The Muslim ethics course at the Averroès private high school already singled out in 2015

Grandeur and decadence. In March 2013, the Averroès private high school was in the spotlight: the Lille establishment had just obtained 100% of success in the baccalaureate. Located in the working-class district of Lille Sud, the first Muslim high school in France to be contracted (in 2008) was presented as a reference. A little more than ten years later, the prefect of the North has just ended the contract linking this Lille high school to the State. The subsidies must therefore stop from the start of the 2024 school year.

A new blow for the main Muslim high school in France, twenty years after its creation with the support of the former UOIF (now Muslims of France), in the wake of the ban on the veil in school places.

“Nest of hypocritical vipers”

The end of the subsidies follows the favorable opinion of an advisory commission chaired by the prefect, which examined, at the end of November, both the financing and the content of the Muslim ethics course. In 2015, a former philosophy professor at Averroès had already sounded the alarm on teaching methods. In a column entitled “Why I resigned from Averroès high school” and published in the newspaper Releasehe accused the high school officials of playing a “double game”, by showing, on the one hand, “a white paw in the media” and, on the other, by spreading “in a sneaky and pernicious way a conception of Islam which is none other than Islamism.”

Prosecuted for this position, the teacher was acquitted in February 2017 by the Nanterre criminal court. He was also the subject of legal proceedings for “defamation and non-public insult”, after having sent an email to his former colleagues, calling the management of Averroes a “nest of hypocritical vipers”. One of the colleagues forwarded the message to management who had filed the complaint shortly after.

“It is the victory of clarity over dissimulation”

Before the court, the teacher had notably affirmed that he could no longer “go and work in an establishment which did not apply the spirit of tolerance of the Muslim philosopher Averroes”, in the midst of the post-attack in Charlie Hebdo.

Convicted at first instance, then on appeal, the teacher ended up being acquitted, formally, by the Court of Cassation in 2018. In his fight, he was supported by Mohamed Louizi, essayist and former member of the Muslim Brotherhood. Today, the latter is delighted on X (formerly Twitter) about the prefecture’s decision. “It is the victory of clarity over dissimulation,” he writes.

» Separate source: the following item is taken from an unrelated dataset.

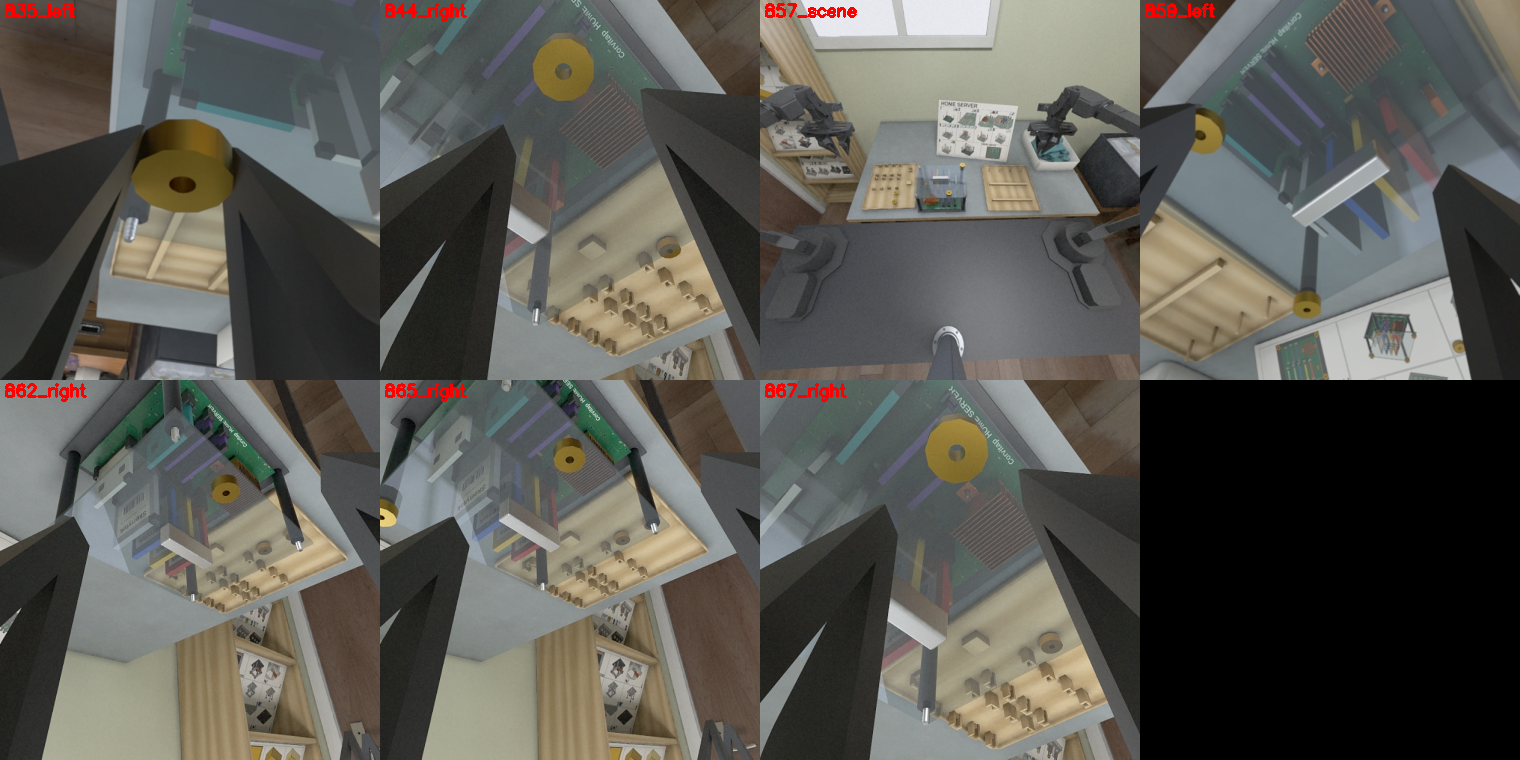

At the time of this teacher’s denunciations, the rectorate had commissioned an inspection mission which had estimated that “the terms of the establishment’s contract with the State [étaient] generally respected”, but that it was necessary “to clarify the status and place of the religious in the establishment”.

Several National Education inspections

The rectorate had notably asked to “remove the ambiguities between the teaching of philosophy and the optional course in religious ethics”. Since then, National Education has carried out several other inspections, without finding grounds to call into question the association contract.

In a 2020 report, the General Inspectorate of National Education notably considered that “nothing” allowed us to believe “that teaching practices (…) do not [respectaient] not the values ​​of the Republic.” The prefecture ruled otherwise. High school officials announced at the end of November that they would take legal action if the contract was terminated.